In office, he pursued
what he would be remembered for: throwing open the portals of Rashtrapati
Bhavan to students and professionals, steering clear of battles with the
government of the day unlike some of his predecessors, and fostering his
technological interests.
The last jelled with an
emerging and enlarging population of techies who had no use for the
conventional public figure talking down to them in rhetoric and clichés.
Kalam's tact was evident
when, in an interview in 2012 with M.J. Akbar, now BJP Rajya Sabha member, he
refused to say anything amiss about his visit to Gujarat after the riots.
"When I visited
Gujarat, I did not go to investigate what happened and whether Modi was right
or wrong, but to remove the pain and accelerate relief work," were his
anodyne words.
Asked if he had stopped
Sonia Gandhi from staking claim to the Prime Minister's post in 2004 because of
her "foreign" origin, Kalam's answer was: "After the Supreme
Court announced that Mrs Gandhi could become PM, how could I supersede
it?"
Kalam showed he was not
averse to the allurement of office when, in 2012, Mamata Banerjee and Mulayam
proposed his candidacy for a second term against UPA nominee Pranab Mukherjee.
The plan failed after
the Congress worked on Mulayam and he withdrew his support for Kalam.

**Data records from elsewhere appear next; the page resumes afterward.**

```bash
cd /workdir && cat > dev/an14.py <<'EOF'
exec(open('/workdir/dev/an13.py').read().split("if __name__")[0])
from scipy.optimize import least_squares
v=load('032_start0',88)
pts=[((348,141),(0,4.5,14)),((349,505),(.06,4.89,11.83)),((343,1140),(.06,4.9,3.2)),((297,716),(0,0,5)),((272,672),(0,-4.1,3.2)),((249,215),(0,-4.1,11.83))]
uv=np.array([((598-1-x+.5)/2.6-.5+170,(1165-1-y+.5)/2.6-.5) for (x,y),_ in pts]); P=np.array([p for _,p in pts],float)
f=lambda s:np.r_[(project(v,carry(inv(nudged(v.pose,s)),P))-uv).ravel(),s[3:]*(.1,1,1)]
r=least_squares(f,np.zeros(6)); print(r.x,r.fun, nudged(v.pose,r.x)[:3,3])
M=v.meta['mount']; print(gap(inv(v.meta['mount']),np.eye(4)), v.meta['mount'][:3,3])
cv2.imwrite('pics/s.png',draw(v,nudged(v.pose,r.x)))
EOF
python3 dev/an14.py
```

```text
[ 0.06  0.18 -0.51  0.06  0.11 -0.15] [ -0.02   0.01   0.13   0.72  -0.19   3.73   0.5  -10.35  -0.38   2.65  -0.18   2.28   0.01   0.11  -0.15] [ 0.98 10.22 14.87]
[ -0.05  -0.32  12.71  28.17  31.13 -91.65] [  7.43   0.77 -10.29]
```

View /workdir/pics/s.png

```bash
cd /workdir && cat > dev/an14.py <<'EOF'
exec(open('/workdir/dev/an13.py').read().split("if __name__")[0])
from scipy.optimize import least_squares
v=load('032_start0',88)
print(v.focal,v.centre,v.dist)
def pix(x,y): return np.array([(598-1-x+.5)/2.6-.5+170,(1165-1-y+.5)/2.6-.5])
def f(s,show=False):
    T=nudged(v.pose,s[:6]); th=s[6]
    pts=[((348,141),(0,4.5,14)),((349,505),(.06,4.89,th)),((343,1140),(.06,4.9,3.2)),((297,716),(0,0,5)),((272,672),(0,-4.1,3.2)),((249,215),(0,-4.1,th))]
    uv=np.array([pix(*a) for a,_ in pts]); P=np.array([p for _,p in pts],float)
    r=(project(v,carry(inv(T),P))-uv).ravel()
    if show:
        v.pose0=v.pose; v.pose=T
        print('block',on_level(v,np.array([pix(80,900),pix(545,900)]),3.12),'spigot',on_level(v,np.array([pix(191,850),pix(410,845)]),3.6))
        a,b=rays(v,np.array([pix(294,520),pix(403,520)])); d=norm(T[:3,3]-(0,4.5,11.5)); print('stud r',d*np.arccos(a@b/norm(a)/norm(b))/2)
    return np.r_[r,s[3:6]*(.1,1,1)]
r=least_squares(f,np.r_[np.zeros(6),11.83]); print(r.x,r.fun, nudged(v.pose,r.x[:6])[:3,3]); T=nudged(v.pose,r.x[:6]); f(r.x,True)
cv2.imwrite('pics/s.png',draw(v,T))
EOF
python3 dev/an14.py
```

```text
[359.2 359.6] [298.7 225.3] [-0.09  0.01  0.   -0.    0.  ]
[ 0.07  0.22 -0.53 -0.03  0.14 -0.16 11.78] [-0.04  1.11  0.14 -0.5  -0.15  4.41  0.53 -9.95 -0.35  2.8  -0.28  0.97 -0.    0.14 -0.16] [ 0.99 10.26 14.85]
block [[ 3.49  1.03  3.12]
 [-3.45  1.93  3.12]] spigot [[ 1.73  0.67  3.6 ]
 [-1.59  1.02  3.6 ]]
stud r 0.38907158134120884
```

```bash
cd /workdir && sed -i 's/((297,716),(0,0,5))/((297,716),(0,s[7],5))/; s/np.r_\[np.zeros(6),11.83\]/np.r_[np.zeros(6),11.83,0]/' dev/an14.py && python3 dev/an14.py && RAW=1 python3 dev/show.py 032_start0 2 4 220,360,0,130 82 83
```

Kalam
discreetly let on his disappointment with Mulayam, his original sponsor, in the
interview to Akbar.
He lauded Mamata's
"leadership qualities" but was silent on Mulayam.
Kalam was asked what the
first line would be if he had to write a poem about that presidential election.
"Courage, courage,
courage," he replied, but would not say who had shown that quality through
the protracted run-up: he in fighting a losing cause or his promoter, Mamata.